Hora de ponta
Hoje cruzei-me com uma senhora que sem pudor ou piedade, arrancava flores de um jardim público e gritava aos transeuntes infelizes que com ela se cruzavam, fados com letras de abandono, traição e desgosto.
Gritava com todo o fôlego dos seus pulmões, apregoando ao mundo jamais regressar ao homem que com razão abandonara.
Desconfiados, os presenteados com tal espectáculo, encolhiam os ombros à passagem e apelidavam-na de louca.
Sob a melodia que ecoava do ipod (baixinho, porque afinal sempre se estava a cantar o fado), ela não me pareceu louca, mas incrivelmente sã e possuidora de uma ternurenta beleza, pela forma descomplexada e sem melindres com que se expunha ao mundo.

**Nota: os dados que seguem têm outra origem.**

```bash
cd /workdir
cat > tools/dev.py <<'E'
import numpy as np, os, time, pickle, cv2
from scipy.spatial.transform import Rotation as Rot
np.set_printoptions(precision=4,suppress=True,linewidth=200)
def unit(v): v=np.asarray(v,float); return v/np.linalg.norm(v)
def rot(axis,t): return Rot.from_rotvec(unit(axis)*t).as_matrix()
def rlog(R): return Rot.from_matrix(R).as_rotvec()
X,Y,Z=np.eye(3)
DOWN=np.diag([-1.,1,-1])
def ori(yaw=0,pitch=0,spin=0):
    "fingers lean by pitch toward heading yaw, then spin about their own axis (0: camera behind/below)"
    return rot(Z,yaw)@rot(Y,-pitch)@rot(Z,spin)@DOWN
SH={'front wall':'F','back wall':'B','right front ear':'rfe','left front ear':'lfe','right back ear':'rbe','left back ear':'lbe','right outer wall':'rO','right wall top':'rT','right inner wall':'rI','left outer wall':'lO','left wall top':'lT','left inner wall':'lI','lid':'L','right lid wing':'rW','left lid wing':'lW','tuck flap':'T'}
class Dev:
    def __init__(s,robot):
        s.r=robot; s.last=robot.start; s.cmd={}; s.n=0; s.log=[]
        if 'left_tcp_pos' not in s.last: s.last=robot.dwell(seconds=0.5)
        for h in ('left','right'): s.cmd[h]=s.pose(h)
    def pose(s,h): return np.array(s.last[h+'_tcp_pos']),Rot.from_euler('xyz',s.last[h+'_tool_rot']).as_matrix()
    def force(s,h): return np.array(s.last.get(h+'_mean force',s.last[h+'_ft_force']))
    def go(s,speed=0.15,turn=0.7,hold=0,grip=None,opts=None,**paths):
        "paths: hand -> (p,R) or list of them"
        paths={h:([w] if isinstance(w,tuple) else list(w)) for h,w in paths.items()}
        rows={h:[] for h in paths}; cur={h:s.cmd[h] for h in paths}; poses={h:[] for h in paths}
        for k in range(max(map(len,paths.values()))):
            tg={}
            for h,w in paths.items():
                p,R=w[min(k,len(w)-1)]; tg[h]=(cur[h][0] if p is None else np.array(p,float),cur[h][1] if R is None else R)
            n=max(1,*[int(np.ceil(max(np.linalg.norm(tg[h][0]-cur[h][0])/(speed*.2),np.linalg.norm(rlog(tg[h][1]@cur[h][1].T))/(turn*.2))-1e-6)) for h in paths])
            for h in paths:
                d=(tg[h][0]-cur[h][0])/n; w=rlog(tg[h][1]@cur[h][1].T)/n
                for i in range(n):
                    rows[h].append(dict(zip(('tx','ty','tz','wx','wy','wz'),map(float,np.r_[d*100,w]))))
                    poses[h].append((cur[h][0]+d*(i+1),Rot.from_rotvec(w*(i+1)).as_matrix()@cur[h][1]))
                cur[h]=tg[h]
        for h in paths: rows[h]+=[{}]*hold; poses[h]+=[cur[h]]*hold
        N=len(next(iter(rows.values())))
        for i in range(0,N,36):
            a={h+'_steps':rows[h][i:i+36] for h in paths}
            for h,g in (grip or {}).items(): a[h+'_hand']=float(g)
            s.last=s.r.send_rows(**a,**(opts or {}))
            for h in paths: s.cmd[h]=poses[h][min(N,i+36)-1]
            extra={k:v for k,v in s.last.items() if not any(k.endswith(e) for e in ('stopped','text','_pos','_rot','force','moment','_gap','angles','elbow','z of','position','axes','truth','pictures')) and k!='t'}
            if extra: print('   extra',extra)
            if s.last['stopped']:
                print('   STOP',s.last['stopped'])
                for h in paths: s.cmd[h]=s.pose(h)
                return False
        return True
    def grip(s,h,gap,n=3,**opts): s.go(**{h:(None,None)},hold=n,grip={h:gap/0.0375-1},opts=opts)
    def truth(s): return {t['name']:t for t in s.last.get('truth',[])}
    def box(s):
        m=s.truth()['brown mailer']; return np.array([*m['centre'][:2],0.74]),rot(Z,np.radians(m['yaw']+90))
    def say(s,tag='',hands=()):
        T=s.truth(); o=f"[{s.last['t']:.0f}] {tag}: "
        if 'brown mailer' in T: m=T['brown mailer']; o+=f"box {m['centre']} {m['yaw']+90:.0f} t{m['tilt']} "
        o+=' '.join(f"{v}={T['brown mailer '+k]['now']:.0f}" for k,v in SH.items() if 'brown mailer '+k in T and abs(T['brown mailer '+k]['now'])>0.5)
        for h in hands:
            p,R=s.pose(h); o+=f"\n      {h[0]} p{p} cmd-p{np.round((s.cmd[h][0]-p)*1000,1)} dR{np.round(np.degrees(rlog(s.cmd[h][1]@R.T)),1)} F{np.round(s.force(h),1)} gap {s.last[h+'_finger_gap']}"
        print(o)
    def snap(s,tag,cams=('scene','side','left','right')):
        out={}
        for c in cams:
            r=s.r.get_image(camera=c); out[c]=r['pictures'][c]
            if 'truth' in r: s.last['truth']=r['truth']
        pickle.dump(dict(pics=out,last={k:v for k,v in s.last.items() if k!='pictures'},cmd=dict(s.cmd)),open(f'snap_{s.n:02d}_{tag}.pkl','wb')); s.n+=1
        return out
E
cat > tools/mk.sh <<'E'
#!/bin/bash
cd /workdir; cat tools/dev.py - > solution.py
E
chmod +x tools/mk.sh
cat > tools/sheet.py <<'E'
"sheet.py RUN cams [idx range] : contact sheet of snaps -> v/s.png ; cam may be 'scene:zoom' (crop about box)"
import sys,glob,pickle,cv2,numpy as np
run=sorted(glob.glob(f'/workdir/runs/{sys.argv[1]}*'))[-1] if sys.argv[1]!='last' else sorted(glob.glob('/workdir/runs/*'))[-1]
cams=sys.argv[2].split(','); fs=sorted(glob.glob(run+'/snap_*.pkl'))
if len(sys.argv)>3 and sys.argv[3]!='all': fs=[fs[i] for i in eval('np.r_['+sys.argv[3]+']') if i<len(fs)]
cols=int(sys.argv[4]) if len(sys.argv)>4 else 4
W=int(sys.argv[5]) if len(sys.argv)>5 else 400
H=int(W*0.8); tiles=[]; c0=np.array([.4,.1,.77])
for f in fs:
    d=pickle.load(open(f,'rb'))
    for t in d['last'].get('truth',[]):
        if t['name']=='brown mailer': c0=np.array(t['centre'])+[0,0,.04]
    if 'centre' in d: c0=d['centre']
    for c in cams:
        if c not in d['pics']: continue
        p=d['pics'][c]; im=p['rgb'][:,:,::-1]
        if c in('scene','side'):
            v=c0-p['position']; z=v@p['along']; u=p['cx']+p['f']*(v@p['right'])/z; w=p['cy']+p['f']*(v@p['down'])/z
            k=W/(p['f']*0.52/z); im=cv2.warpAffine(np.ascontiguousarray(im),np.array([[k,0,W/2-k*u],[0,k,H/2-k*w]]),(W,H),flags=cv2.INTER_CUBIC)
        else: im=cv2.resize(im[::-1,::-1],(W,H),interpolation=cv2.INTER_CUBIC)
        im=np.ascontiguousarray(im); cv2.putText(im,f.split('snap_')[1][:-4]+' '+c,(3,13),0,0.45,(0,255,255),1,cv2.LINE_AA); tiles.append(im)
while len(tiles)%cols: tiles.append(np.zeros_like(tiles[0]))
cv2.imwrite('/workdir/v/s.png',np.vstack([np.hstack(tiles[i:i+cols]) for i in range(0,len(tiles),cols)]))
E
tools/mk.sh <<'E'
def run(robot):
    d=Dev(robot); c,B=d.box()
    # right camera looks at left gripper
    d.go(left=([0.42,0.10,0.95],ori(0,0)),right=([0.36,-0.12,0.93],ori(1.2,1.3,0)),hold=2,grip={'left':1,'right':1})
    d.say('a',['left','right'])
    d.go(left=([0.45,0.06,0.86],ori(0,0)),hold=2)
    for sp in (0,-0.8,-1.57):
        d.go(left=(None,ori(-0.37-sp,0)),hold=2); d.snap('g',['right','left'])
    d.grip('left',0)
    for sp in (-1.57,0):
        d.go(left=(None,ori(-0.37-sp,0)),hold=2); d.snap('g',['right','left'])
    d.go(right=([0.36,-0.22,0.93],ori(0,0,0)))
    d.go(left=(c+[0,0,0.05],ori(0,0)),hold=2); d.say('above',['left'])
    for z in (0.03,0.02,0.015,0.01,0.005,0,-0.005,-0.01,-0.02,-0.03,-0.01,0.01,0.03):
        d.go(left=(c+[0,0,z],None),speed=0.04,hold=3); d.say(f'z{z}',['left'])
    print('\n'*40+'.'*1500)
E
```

Com a mesma música a pautar-me os movimentos, observei um estrangeiro, desses entre muitos que nos últimos anos vieram colorir Lisboa, que circulava de bicicleta à hora de ponta na Praça de Espanha, descontraído, sorridente e relaxado, imune aos olhares sanguinários de quem ao volante transporta uma jornada de trabalho.
A música retirou a pressa deste cenário quase idílico, com o pôr-do-sol ainda no horizonte, provocando a suspensão dos rasgos mais densos do dia e retirando, a toda a cena, os veios de loucura e desvario que a mesma, em circunstâncias normais, teria.
Afinal, pelo menos para mim, a música suave conseguiu parar a cidade, mas
esta, sem se dar conta, continuou-se a mexer.